The alert from FireEye labeled the threat with the generic name “malware.binary,” according to Bloomberg Businessweek. Two security experts who advise organizations in responding to cyber attacks and both have experience using FireEye technology said that security personnel typically don’t get excited about such generic alerts because FireEye does not provide much information about those threats.

The experts said that they believed it was likely that Target’s security team received hundreds of such alerts on a daily basis, which would have made it tough to have singled out that threat as being particularly malicious.

“They are bombarded with alerts. They get so many that they just don’t respond to everything,” said Shane Shook, an executive with Cylance Inc. “It is completely understandable how this happened.”

John Strand, owner of Black Hills Information Security, said that it was easy to paint Target as being incompetent, given the severity of the breach, but that it was not fair to do so.
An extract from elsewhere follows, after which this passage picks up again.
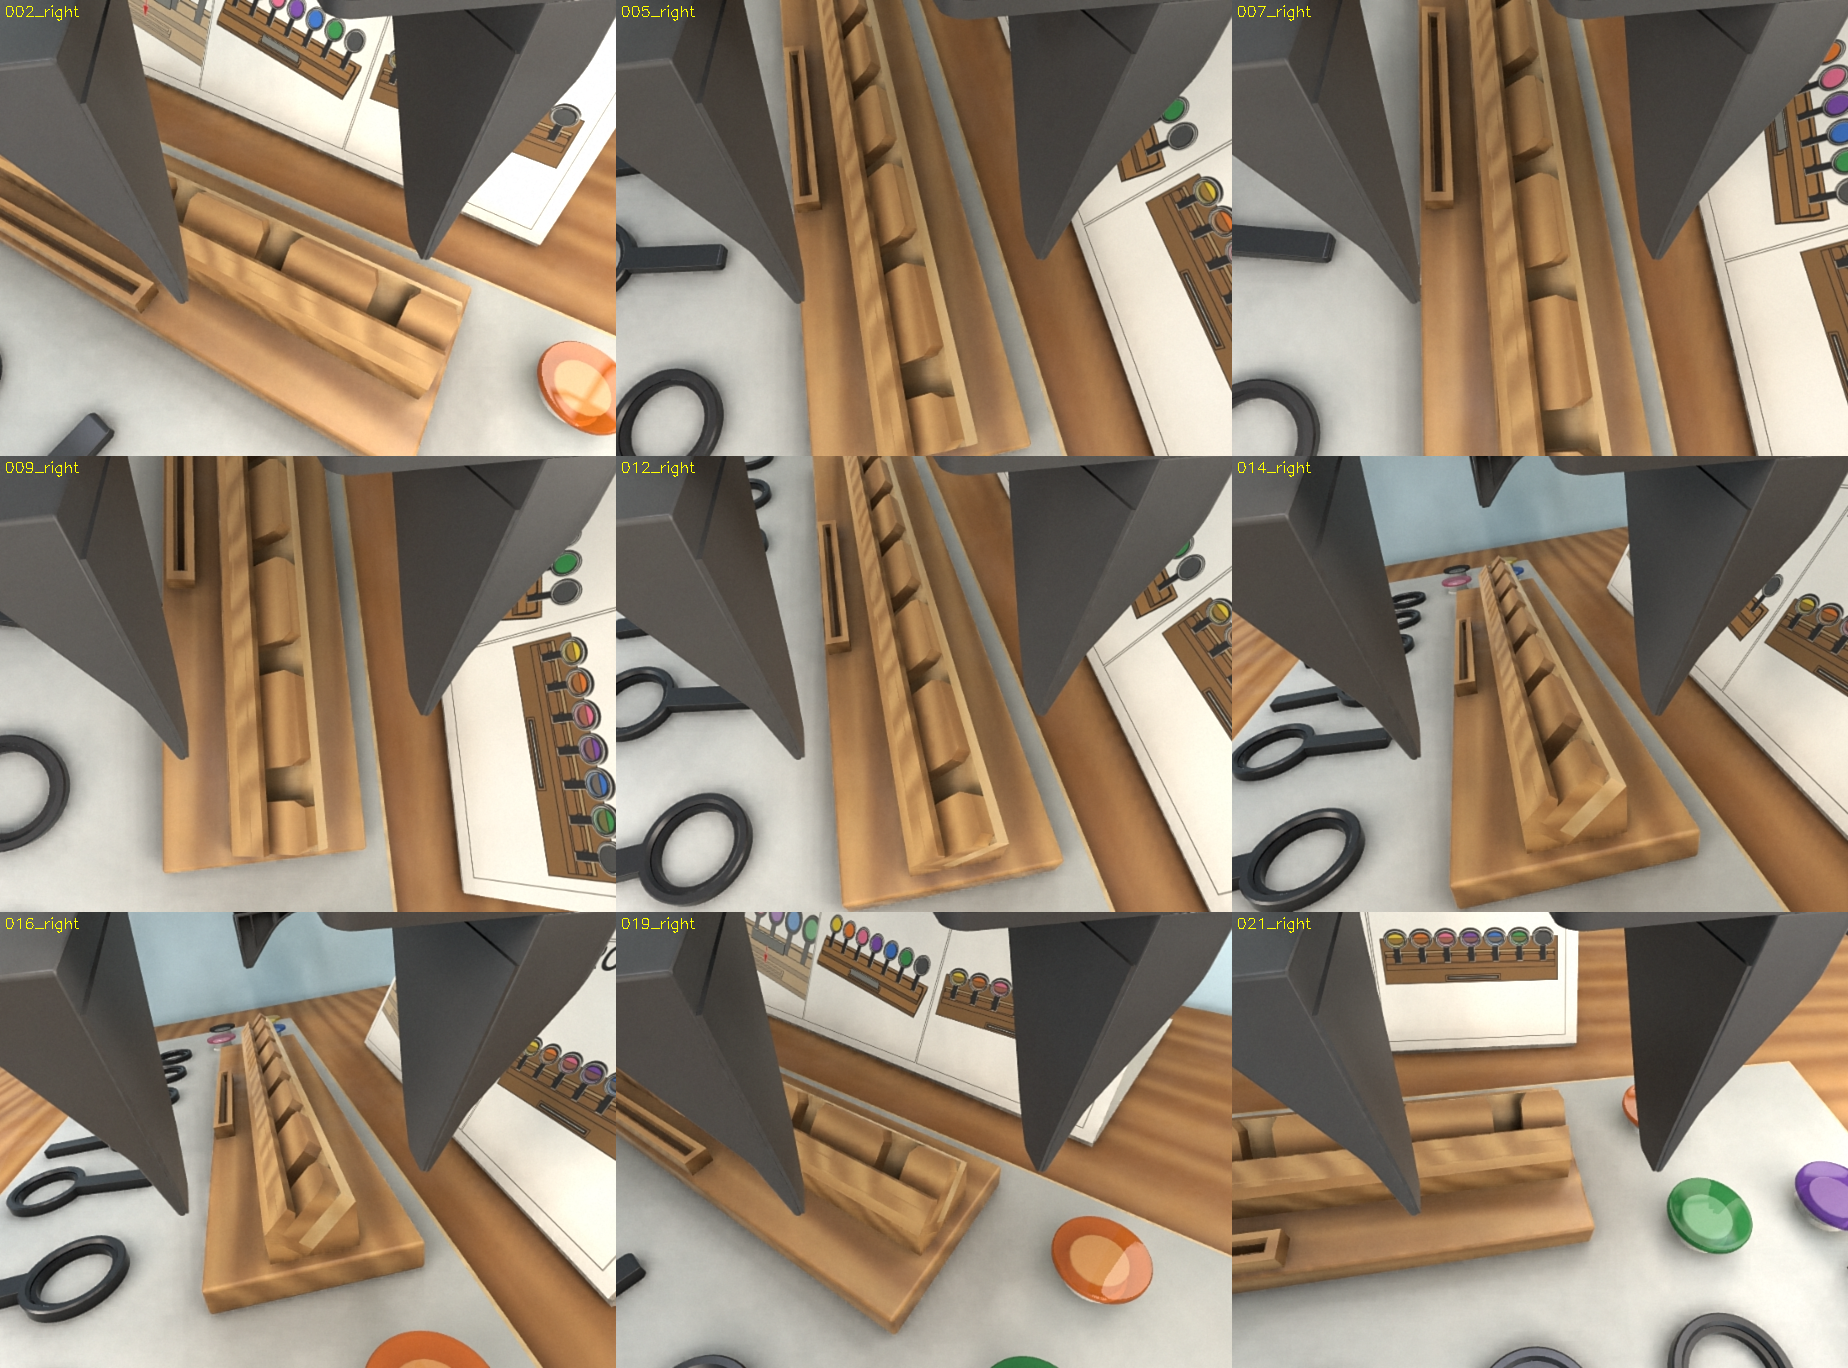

“Target is a huge organization. They probably get hundreds of these alerts a day,” he said. “We can always look for someone to blame. Sometimes it just doesn’t work that way.”

Target Chief Financial Officer John Mulligan told a congressional committee in February that the company only began investigating after Dec. 12, when the U.S. Justice Department warned the company about suspicious activity involving payment cards. Within three days, nearly all the malicious software had been removed from Target’s cash registers, he said.